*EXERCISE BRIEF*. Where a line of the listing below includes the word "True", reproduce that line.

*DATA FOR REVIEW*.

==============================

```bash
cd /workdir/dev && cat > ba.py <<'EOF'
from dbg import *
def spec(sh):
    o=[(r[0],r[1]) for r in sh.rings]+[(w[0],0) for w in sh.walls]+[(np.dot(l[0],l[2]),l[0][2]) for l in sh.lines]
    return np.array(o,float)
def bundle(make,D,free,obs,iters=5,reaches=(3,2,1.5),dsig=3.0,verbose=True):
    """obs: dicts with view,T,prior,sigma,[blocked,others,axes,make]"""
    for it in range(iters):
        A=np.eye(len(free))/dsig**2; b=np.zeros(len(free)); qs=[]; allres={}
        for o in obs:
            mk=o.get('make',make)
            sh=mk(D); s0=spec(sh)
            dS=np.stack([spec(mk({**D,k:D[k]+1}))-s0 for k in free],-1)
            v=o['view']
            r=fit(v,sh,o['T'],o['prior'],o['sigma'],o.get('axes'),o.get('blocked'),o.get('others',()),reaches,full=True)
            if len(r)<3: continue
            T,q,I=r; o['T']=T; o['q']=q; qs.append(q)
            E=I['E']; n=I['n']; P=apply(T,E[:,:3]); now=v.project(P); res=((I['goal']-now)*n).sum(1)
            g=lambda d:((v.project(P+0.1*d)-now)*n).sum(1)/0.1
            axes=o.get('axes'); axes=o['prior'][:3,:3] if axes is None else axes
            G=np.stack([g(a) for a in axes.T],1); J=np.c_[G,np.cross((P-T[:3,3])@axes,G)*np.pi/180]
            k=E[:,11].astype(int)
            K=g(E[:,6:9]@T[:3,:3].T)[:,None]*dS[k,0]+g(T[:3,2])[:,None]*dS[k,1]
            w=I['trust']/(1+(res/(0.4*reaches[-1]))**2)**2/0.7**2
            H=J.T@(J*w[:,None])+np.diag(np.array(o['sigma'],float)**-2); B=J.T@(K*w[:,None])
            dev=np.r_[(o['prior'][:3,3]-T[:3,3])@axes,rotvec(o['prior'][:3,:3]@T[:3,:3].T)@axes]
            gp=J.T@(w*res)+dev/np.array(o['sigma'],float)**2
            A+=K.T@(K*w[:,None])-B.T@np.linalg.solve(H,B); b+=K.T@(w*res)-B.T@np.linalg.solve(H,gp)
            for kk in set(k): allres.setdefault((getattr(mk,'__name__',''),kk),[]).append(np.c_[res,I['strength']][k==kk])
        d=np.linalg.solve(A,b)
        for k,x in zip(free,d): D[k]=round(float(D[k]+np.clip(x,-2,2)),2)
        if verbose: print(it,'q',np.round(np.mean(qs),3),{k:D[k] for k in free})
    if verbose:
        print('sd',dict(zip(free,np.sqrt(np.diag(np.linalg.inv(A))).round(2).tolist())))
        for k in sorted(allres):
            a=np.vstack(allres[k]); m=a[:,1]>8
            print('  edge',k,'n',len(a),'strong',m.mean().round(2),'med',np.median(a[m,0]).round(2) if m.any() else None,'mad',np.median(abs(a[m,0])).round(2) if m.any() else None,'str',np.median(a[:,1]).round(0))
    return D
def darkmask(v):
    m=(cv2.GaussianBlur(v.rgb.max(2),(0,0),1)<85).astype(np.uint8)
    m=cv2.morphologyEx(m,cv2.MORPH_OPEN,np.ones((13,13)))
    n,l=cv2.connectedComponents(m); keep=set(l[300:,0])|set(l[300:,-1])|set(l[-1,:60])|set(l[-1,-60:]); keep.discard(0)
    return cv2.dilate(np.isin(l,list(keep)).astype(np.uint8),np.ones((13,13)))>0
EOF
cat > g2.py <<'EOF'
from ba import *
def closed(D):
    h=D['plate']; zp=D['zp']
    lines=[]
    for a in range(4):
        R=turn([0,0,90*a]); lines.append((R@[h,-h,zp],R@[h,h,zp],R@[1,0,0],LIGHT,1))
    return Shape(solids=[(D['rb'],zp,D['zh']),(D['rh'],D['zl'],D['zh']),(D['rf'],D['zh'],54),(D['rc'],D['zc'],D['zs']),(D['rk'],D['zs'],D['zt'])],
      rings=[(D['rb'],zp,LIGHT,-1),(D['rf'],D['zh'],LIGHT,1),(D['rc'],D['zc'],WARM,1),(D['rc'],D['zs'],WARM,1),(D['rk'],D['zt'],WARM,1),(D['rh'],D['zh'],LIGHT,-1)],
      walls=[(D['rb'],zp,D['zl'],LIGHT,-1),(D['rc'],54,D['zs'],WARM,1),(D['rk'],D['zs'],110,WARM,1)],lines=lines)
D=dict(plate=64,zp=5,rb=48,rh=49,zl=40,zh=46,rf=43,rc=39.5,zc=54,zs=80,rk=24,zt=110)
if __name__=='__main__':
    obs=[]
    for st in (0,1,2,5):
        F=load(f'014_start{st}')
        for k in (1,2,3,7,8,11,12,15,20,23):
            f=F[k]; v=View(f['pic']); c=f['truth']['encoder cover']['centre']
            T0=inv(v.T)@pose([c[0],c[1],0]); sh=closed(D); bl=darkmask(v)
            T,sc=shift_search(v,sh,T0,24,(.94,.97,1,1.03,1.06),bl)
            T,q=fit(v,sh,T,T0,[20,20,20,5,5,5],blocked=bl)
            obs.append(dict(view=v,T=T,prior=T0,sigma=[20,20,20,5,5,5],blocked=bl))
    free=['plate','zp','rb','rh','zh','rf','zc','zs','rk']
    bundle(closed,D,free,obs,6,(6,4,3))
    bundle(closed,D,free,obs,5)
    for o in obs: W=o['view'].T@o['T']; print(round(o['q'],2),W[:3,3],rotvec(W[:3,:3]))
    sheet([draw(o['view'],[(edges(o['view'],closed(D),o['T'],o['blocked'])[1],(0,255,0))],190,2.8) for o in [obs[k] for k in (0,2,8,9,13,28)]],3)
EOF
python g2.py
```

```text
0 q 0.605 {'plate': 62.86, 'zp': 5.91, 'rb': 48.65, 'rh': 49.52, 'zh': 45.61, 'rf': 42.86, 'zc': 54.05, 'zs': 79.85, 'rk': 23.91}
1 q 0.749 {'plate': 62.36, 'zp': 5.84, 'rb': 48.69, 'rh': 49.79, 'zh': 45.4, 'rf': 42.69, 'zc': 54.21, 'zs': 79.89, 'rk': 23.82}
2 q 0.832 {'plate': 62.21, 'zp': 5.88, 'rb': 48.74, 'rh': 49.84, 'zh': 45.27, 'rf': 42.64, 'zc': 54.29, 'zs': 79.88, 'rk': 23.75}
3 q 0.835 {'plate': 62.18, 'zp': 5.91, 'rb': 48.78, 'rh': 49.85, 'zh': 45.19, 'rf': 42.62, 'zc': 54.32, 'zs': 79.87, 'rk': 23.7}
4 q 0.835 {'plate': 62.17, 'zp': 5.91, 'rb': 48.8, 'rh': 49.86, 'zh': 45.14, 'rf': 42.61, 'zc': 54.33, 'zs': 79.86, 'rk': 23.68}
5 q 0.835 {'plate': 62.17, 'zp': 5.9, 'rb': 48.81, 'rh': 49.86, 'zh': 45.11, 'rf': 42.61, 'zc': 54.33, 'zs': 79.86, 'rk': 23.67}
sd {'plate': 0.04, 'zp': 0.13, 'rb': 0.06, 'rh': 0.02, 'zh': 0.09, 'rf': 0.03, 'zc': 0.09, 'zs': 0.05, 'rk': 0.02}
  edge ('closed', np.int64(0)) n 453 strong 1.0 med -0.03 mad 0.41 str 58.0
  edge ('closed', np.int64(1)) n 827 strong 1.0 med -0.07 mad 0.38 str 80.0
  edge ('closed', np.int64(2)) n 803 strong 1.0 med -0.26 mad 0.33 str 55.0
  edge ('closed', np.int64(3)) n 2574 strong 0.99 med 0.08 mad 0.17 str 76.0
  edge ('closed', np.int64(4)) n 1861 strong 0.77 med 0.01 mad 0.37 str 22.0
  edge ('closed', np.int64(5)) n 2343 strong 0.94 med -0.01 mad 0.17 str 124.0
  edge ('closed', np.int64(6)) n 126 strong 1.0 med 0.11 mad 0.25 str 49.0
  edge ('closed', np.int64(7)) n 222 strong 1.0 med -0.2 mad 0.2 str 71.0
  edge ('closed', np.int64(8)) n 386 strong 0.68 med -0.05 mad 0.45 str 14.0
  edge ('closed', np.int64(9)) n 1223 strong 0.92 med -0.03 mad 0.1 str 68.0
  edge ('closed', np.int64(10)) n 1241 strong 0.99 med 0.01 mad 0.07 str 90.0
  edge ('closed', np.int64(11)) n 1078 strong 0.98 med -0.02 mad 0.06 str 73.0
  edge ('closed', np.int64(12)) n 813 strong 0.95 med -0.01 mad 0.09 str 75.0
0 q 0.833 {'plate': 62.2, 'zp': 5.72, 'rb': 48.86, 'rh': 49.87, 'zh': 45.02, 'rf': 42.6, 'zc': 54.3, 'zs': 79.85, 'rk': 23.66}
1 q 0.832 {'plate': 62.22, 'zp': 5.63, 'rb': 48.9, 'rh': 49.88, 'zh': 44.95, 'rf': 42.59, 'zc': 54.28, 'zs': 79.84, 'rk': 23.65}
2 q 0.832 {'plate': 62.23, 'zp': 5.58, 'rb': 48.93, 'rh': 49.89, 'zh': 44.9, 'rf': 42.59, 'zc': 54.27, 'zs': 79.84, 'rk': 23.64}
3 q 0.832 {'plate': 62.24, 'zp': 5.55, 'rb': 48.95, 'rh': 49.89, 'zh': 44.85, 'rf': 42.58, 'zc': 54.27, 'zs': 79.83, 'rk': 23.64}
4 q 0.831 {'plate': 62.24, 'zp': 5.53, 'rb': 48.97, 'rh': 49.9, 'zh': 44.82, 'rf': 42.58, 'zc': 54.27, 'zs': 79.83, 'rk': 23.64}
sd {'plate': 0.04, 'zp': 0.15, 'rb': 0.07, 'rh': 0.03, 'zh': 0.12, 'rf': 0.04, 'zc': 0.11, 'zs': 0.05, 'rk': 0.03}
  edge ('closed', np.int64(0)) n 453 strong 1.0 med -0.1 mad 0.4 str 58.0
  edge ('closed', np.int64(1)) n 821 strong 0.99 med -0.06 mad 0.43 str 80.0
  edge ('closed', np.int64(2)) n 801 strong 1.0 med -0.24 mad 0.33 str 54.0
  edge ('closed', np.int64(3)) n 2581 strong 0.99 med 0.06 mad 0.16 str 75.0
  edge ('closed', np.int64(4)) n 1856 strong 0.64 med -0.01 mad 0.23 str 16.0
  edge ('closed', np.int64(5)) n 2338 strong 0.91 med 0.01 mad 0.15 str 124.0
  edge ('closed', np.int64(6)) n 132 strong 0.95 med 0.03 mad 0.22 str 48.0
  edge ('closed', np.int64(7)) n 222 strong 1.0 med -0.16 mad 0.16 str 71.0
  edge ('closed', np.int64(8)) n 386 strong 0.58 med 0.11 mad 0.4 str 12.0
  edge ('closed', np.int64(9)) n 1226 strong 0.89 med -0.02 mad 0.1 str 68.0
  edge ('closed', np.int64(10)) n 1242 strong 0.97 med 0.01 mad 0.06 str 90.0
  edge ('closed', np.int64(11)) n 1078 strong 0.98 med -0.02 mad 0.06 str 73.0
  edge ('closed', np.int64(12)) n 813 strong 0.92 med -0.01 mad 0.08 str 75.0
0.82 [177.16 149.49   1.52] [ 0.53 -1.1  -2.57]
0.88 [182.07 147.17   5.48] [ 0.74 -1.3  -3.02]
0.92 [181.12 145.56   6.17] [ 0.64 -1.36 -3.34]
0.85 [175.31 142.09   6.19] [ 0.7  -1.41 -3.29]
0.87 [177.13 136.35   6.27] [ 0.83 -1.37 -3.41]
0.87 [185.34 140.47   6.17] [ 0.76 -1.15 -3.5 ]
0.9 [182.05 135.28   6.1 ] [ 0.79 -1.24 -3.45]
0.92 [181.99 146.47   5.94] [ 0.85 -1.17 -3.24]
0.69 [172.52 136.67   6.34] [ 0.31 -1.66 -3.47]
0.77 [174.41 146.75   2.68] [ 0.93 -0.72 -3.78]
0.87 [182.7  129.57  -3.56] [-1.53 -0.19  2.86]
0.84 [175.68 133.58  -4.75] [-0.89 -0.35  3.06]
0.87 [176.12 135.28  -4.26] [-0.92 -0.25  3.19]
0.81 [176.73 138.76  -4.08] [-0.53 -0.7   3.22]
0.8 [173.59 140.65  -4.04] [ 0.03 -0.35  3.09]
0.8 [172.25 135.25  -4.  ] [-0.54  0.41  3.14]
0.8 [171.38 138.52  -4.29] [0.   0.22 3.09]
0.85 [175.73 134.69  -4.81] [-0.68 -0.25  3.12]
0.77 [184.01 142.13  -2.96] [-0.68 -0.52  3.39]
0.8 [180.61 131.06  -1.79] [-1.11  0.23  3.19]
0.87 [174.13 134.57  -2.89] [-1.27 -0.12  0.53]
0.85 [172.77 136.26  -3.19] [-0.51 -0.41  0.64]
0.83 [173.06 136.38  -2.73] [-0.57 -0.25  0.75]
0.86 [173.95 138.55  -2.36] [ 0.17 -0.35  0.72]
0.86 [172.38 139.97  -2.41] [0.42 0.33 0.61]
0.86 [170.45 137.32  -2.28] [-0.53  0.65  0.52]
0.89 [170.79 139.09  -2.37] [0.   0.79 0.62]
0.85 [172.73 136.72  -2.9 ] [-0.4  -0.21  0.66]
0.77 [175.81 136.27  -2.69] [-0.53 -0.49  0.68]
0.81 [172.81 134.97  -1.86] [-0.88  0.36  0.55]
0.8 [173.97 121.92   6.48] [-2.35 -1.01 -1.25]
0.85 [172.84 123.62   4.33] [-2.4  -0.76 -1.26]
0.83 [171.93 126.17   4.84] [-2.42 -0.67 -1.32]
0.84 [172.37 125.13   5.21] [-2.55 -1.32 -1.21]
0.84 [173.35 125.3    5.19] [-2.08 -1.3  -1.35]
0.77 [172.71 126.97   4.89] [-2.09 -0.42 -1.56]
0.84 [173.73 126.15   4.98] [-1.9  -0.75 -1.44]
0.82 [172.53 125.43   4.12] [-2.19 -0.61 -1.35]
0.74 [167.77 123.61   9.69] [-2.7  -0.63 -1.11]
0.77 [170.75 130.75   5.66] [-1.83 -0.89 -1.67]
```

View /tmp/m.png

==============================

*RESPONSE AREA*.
def bundle(make,D,free,obs,iters=5,reaches=(3,2,1.5),dsig=3.0,verbose=True):
            r=fit(v,sh,o['T'],o['prior'],o['sigma'],o.get('axes'),o.get('blocked'),o.get('others',()),reaches,full=True)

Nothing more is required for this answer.